Virtual Reality … back again.

With the recent news that Facebook is buying a Virtual Reality headset company for 2 billion dollars, it seems I can’t get away from coverage on V.R. For some of us that are older than Facebook, and who experienced commercial V.R. over 20 years ago, I say: bring it on! Or rather, bring it back.

This is nothing new. But it should be improved: higher resolution graphics, and faster framerate.

My first experience with V.R. was a Virtuality “Dactyl Nightmare” arcade game in Dallas. My friend Larry took me on a road trip from East Texas to Dallas to check out a few places – including the defunct Incredible Universe store (look them up sometime for a mind blowing retail experience years ahead of its time). We also visited some placed called Dave and Busters which was, at the time, known as a place for V.R. type games.

Dactyl Nightmare was powered by Commodore Amigas, and thus was vastly more advanced than what any non-Amiga owner has seen. (Remember, it took the PC world YEARS to even remotely catch up to what the Amiga was doing in the 1980s.)

You stood on a small circular platform with a round railing around it, and put on a large headset (like a motorcycle helmet) and a belt. In your hand was a simple controller with a trigger switch button and a thumb button. In the game, you could see yourself inside of an Escher-like playfield with stairs and platforms. You would press the thumb button to walk forward in whatever direction you were facing, and use the trigger button to fire.

Above you flew a pterodactyl that you could shoot at. You could see a digital representation of your arm in front of you. You could hear yourself walking. It was a very intense few minutes inside this virtual world, and when the game was over, my heart was pounding and I had broken in to a sweat.

It was amazing.

A few years later, during a business trip to Canda, I encountered a later version of the Virtuality system running Missile Command V.R. It was an update to the classic Missile Command arcade game from the 80s, but you were seeing things from one of the missile launching stations and had to look up and all around to target incoming missiles and fire at them.

It also was amazing, but wasn’t as fun of a game (to me) as the original. The graphics were better.

Atari released a home version of Missile Command 3-D for their Jaguar system, though playing it on a TV wasn’t quite the same. Atari had plans to release a V.R. helmet, and even showed it off at a trade show, but it never made it to release.

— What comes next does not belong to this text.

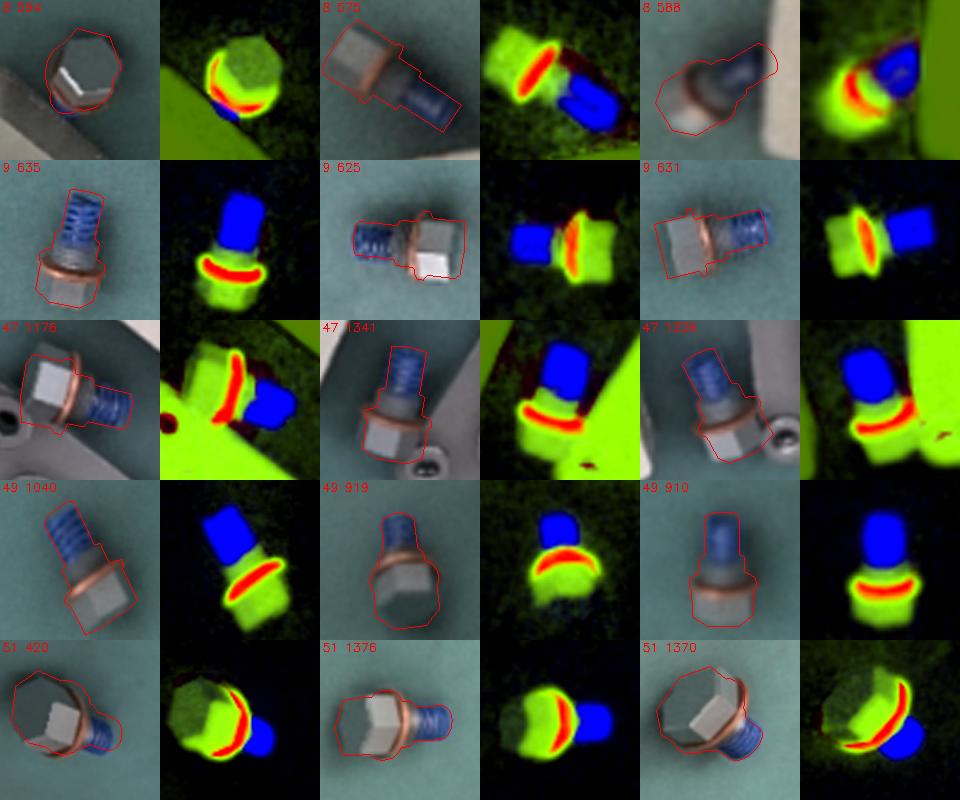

Sega also was working on a V.R. project, and a friend of mine was one of the developers working on three launch titles. Google “Iron Hammer Sega” on YouTube and you will see footage of this old V.R. system.

Around 1994 or 1995, Disney’s Epcot was presenting an Imagineering exhibit on DisneyVision – their attempt to enter the V.R. world. They gave daily presentations where a few lucky audience members we brought up on stage and hooked up to the Aladdin’s Magic Carpet V.R. experience, while the rest of us watched the game play on overhead monitors.

A short time after this, that game was sitting at the Disneyland Tomorrowland arcade with a cast member. I believe it was $3 to play, which I did. The graphics were great and light years beyond Dactyl Nightmare. The goal was to fly on a magic carpet and collect gold pieces or jewels or something. I only played it once, but it was great. You sat down (on your magic carpet, though straddling it like a motorcycle), and you held the edges of the carpet (like motorcycle handlebars). Somehow I think they may have used a motorcycle game as a reference.

There were even home V.R. helmets. I bought a StuntMaster helmet for less than $100. It was a simple non-3-D LCD display in a helmet, and you would clip a rod to your shoulder sleeve. This rod was attached to the helmet, and as you looked left and right, it would rotate an analog input so the game would get LEFT and RIGHT motion. It was barely 3-D, but you could use it on a Sega Genesis or other home systems and turn your head left and right instead of pressing a joypad left or right.

There were many other higher end V.R. helmets being sold during those days, and games for them.

Nintendo even tried to get in to the home console action, like Sega and Atari were, and unlike those two, Nintendo actually shipped their product… As the VirtualBoy. Which sat on a table. And you looked in to the goggles, and couldn’t move them. Bascially, it was a 3-D Nintendo you had to stick your face in, and didn’t qualify as any kind of V.R. system (even the StuntMaster was better than that).

Google it if you haven’t heard about it.

Was V.R. ahead of its time back then? It was more than playable, and amazingly fun. Perhaps if the games were a quarter instead of $3 it would have stayed around longer… But even the .25 arcade games went away. Perhaps if the home helmets were $50 instead of $500 it would have stayed around longer… But larger and larger TVs came out and gaming when super sized…

Will it work this time? Have we lost 20 years of advances because of lack of development?

I can’t wait to find out.

It’s so retro, it might even be cooler this time around.